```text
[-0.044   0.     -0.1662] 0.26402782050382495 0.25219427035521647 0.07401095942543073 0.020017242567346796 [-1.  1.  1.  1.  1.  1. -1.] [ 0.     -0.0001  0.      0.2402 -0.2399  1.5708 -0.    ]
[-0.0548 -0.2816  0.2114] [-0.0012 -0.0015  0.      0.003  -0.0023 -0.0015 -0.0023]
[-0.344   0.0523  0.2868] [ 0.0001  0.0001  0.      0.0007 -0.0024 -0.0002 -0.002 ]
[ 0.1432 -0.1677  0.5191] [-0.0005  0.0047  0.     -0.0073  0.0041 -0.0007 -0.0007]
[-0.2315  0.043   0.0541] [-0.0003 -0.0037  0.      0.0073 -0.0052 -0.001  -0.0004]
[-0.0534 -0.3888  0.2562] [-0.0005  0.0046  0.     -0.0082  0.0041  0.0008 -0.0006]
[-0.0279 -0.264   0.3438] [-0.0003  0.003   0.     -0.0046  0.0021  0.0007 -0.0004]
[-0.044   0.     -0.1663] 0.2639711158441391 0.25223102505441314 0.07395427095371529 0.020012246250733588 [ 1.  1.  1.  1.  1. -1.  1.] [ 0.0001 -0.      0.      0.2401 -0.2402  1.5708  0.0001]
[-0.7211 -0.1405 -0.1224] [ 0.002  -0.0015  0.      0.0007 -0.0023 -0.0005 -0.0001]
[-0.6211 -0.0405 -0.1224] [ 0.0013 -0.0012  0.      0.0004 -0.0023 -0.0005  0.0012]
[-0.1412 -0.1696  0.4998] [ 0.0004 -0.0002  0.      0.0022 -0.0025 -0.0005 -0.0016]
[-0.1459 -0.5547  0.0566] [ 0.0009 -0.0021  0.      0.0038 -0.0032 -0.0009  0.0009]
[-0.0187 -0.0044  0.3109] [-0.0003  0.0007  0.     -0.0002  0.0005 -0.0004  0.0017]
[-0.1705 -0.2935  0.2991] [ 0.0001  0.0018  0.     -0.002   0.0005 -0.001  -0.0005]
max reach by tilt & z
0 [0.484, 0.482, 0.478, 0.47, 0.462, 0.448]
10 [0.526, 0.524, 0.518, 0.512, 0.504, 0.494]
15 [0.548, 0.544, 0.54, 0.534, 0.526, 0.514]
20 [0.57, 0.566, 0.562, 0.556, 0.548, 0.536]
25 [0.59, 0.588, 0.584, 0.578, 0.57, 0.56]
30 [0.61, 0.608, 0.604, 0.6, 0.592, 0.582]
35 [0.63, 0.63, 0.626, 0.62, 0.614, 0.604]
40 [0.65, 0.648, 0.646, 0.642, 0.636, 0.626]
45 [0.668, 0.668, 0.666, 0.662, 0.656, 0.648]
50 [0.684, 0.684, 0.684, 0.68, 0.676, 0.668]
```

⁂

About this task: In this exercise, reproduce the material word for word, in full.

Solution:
```text
[-0.044   0.     -0.1662] 0.26402782050382495 0.25219427035521647 0.07401095942543073 0.020017242567346796 [-1.  1.  1.  1.  1.  1. -1.] [ 0.     -0.0001  0.      0.2402 -0.2399  1.5708 -0.    ]
[-0.0548 -0.2816  0.2114] [-0.0012 -0.0015  0.      0.003  -0.0023 -0.0015 -0.0023]
[-0.344   0.0523  0.2868] [ 0.0001  0.0001  0.      0.0007 -0.0024 -0.0002 -0.002 ]
[ 0.1432 -0.1677  0.5191] [-0.0005  0.0047  0.     -0.0073  0.0041 -0.0007 -0.0007]
[-0.2315  0.043   0.0541] [-0.0003 -0.0037  0.      0.0073 -0.0052 -0.001  -0.0004]
[-0.0534 -0.3888  0.2562] [-0.0005  0.0046  0.     -0.0082  0.0041  0.0008 -0.0006]
[-0.0279 -0.264   0.3438] [-0.0003  0.003   0.     -0.0046  0.0021  0.0007 -0.0004]
[-0.044   0.     -0.1663] 0.2639711158441391 0.25223102505441314 0.07395427095371529 0.020012246250733588 [ 1.  1.  1.  1.  1. -1.  1.] [ 0.0001 -0.      0.      0.2401 -0.2402  1.5708  0.0001]
[-0.7211 -0.1405 -0.1224] [ 0.002  -0.0015  0.      0.0007 -0.0023 -0.0005 -0.0001]
[-0.6211 -0.0405 -0.1224] [ 0.0013 -0.0012  0.      0.0004 -0.0023 -0.0005  0.0012]
[-0.1412 -0.1696  0.4998] [ 0.0004 -0.0002  0.      0.0022 -0.0025 -0.0005 -0.0016]
[-0.1459 -0.5547  0.0566] [ 0.0009 -0.0021  0.      0.0038 -0.0032 -0.0009  0.0009]
[-0.0187 -0.0044  0.3109] [-0.0003  0.0007  0.     -0.0002  0.0005 -0.0004  0.0017]
[-0.1705 -0.2935  0.2991] [ 0.0001  0.0018  0.     -0.002   0.0005 -0.001  -0.0005]
max reach by tilt & z
0 [0.484, 0.482, 0.478, 0.47, 0.462, 0.448]
10 [0.526, 0.524, 0.518, 0.512, 0.504, 0.494]
15 [0.548, 0.544, 0.54, 0.534, 0.526, 0.514]
20 [0.57, 0.566, 0.562, 0.556, 0.548, 0.536]
25 [0.59, 0.588, 0.584, 0.578, 0.57, 0.56]
30 [0.61, 0.608, 0.604, 0.6, 0.592, 0.582]
35 [0.63, 0.63, 0.626, 0.62, 0.614, 0.604]
40 [0.65, 0.648, 0.646, 0.642, 0.636, 0.626]
45 [0.668, 0.668, 0.666, 0.662, 0.656, 0.648]
50 [0.684, 0.684, 0.684, 0.68, 0.676, 0.668]
```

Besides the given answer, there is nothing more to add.